Tribunal Administratif de Lyon — Décision N° TA69-2306474

lundi 16 octobre 2023

JuridictionTribunal Administratif de Lyon
SectionTribunal Administratif de Lyon
N° DossierTA69-2306474
TypeDécision
RecoursExcès de pouvoir
PublicationD
FormationJU 9ème chambre
Avocat requérantFIRMIN

Texte intégral

Vu la procédure suivante :

Par une requête enregistrée le 31 juillet 2023, et des mémoires complémentaires enregistrés les 24 août 2023 et 26 septembre 2023, M. B D, représenté par Me Firmin, demande au tribunal, dans le dernier état de ses écritures :

1°) d'annuler les décisions en date du 18 juillet 2023 par lesquelles la préfète du Rhône lui a fait obligation de quitter le territoire français dans un délai de trente jours, a fixé le pays à destination duquel il pourra être reconduit d'office à l'expiration de ce délai et lui a fait interdiction de retourner sur le territoire français pendant une durée d'un an ;

2°) de mettre à la charge de l'Etat la somme de 1 200 euros à verser à son conseil au titre des dispositions combinées de l'article L. 761-1 du code de justice administrative et de l'article 37 de la loi du 10 juillet 1991, à charge pour ce dernier de renoncer au bénéfice de l'aide juridictionnelle.

Il soutient que

- la décision portant obligation de quitter le territoire français a été prise par une autorité incompétente ;

- la décision portant obligation de quitter le territoire français méconnaît le 1° de l'article L. 611-3 du code de l'entré et du séjour des étrangers et du droit d'asile ; elle méconnaît le principe de présomption de minorité ; l'expertise médicale ne peut être prise en compte dans l'appréciation de son âge dès lors qu'il n'a pas donné son consentement libre et éclairé à la réalisation des examens médicaux au sens de l'article R. 4127-36 du code de la santé publique ;

- la décision portant obligation de quitter le territoire français méconnaît l'article 3-1 de la convention internationale relative aux droits de l'enfant ;

- la décision portant obligation de quitter le territoire français méconnaît les alinéas 10 et 11 du préambule de la Constitution du 27 octobre 1946 ;

- la décision portant obligation de quitter le territoire français méconnaît l'article 8 de la convention européenne de sauvegarde des droits de l'homme et des libertés fondamentales ;

- il est fondé à exciper de l'illégalité de la décision l'obligeant à quitter le territoire français à l'appui de ses conclusions dirigées contre la décision fixant le pays de destination ;

- la décision portant interdiction de retour sur le territoire français est insuffisamment motivée ;

- la décision portant interdiction de retour sur le territoire français ne l'informe pas du caractère exécutoire spécifique de cette décision, en méconnaissance de l'article R. 613-6 du code de l'entrée et du séjour des étrangers et du droit d'asile ;

- la décision portant interdiction de retour sur le territoire français est entachée d'une erreur d'appréciation dans l'application des articles L. 612-6 et L. 612-10 du code de l'entrée et du séjour des étrangers et du droit d'asile.

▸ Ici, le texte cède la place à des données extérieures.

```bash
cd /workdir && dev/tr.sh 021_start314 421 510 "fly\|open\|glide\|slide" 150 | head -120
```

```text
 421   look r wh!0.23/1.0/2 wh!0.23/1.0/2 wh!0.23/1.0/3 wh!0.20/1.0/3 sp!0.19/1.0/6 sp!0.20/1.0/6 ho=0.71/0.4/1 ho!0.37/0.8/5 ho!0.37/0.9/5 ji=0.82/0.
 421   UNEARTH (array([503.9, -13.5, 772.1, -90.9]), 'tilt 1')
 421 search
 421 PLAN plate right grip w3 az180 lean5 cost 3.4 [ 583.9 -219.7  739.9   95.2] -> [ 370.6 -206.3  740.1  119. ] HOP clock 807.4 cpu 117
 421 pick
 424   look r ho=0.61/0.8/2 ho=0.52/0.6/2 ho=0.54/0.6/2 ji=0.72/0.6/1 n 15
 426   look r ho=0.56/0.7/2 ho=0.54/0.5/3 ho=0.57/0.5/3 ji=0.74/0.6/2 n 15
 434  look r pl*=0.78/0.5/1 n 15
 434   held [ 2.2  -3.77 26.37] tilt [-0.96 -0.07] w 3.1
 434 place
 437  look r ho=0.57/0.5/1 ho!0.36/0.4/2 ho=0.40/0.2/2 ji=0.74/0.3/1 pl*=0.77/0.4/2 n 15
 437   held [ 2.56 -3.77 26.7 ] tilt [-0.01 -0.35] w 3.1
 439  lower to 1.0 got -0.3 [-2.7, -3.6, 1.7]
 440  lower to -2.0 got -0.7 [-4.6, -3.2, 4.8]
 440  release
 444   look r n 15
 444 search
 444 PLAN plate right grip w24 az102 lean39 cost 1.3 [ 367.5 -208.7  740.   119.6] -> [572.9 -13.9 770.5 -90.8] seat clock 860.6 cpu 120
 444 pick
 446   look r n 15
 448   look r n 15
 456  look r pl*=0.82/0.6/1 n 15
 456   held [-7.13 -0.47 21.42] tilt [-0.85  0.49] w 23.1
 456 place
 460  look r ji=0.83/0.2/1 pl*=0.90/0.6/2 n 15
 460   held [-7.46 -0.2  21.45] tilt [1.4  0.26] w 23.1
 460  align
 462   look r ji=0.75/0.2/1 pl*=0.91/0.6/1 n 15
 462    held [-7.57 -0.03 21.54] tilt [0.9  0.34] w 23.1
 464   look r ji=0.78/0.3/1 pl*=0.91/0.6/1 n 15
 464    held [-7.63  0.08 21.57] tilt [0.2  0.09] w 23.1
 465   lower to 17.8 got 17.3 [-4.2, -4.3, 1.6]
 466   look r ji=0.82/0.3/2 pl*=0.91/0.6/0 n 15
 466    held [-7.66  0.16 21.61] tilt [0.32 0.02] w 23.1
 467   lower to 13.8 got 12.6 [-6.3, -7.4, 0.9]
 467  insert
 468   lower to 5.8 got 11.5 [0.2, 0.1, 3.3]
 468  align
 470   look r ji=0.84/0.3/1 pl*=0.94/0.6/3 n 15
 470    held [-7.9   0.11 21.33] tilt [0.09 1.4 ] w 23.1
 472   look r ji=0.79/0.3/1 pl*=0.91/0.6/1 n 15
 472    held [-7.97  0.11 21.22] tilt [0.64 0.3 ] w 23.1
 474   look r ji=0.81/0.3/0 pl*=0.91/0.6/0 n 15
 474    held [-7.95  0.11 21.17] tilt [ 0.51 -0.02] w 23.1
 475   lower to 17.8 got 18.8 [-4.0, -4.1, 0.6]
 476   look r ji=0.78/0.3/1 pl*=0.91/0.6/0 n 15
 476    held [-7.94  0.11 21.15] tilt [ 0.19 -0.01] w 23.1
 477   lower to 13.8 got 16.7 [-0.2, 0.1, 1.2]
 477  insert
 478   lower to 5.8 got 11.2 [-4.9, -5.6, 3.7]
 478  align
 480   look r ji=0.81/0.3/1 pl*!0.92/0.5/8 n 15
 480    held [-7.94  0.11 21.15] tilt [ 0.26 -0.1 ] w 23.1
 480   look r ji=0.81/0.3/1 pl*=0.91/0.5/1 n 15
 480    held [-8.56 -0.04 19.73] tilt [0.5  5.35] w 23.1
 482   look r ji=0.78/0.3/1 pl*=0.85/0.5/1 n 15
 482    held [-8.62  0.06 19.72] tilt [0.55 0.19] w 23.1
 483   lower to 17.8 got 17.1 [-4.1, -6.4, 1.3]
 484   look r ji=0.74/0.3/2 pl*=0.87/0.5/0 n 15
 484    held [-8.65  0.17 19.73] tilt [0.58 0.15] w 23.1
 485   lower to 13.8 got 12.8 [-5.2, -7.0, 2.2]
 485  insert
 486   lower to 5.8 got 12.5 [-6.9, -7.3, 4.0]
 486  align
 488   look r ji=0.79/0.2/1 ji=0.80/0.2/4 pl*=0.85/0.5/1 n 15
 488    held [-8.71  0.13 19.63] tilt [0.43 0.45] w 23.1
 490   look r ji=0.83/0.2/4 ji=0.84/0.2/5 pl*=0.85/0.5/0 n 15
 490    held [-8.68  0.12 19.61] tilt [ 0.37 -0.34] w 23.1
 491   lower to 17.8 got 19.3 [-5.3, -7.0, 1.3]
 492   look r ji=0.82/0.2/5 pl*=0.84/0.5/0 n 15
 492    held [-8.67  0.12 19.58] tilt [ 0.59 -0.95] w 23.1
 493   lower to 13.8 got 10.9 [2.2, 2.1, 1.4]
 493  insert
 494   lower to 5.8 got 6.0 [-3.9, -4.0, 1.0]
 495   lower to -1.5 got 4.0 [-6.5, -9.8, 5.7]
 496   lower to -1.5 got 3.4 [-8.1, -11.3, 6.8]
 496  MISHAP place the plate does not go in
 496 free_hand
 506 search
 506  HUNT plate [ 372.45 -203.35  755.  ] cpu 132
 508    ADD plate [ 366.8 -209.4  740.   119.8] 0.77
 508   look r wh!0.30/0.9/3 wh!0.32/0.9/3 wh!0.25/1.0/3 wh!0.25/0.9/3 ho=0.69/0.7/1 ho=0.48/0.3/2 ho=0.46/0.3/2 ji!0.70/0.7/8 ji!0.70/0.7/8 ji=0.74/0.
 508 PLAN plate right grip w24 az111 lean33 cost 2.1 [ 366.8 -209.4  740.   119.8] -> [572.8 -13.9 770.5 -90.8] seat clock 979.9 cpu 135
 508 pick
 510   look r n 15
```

Par un mémoire en défense enregistré le 28 septembre 2023, après la production de pièces, les 10 août 2023, 20 et 21 septembre 2023, la préfète du Rhône conclut au rejet de la requête.

Elle fait valoir qu'aucun des moyens de la requête n'est fondé.

M. D a été admis au bénéfice de l'aide juridictionnelle totale, par une décision du bureau d'aide juridictionnelle en date du 7 août 2023.

La présidente du tribunal a désigné M. A pour statuer sur les litiges relatifs aux décisions portant mesure d'éloignement ou remise des ressortissants étrangers en application du code de l'entrée et du séjour des étrangers et du droit d'asile.

Vu les autres pièces du dossier.

Vu :

- le code de l'entrée et du séjour des étrangers et du droit d'asile ;

- le code civil ;

- la loi n° 91-647 du 10 juillet 1991 ;

- le code de justice administrative.

Ont été entendus au cours de l'audience publique :

- le rapport de M. A,

- les observations de Me Matricon, substituant Me Firmin, représentant M. C, qui a repris ses conclusions et moyens, en indiquant se désister de son moyen relatif à la compétence de l'auteur de l'acte ;

- les observations de M. C, assisté de M.El Attar Sofi, interprète en arabe.

La clôture de l'instruction a été fixée à l'issue de l'audience.

Considérant ce qui suit :

1. M. D, ressortissant algérien, soutient être entré irrégulièrement en France au cours du dernier trimestre de l'année 2022. Il demande au tribunal d'annuler les décisions en date du 18 juillet 2023 par lesquelles la préfète du Rhône lui a fait obligation de quitter le territoire français dans un délai de trente jours, a fixé le pays à destination duquel il pourra être reconduit d'office à l'expiration de ce délai et lui a fait interdiction de retourner sur le territoire français pendant une durée d'un an.

Sur la légalité des décisions du 18 juillet 2023 :

En ce qui concerne la décision portant obligation de quitter le territoire français :

2. Aux termes de l'article L. 611-3 du code de l'entrée et du séjour des étrangers et du droit d'asile : " Ne peuvent faire l'objet d'une décision portant obligation de quitter le territoire français : 1° L'étranger mineur de dix-huit ans ; () ".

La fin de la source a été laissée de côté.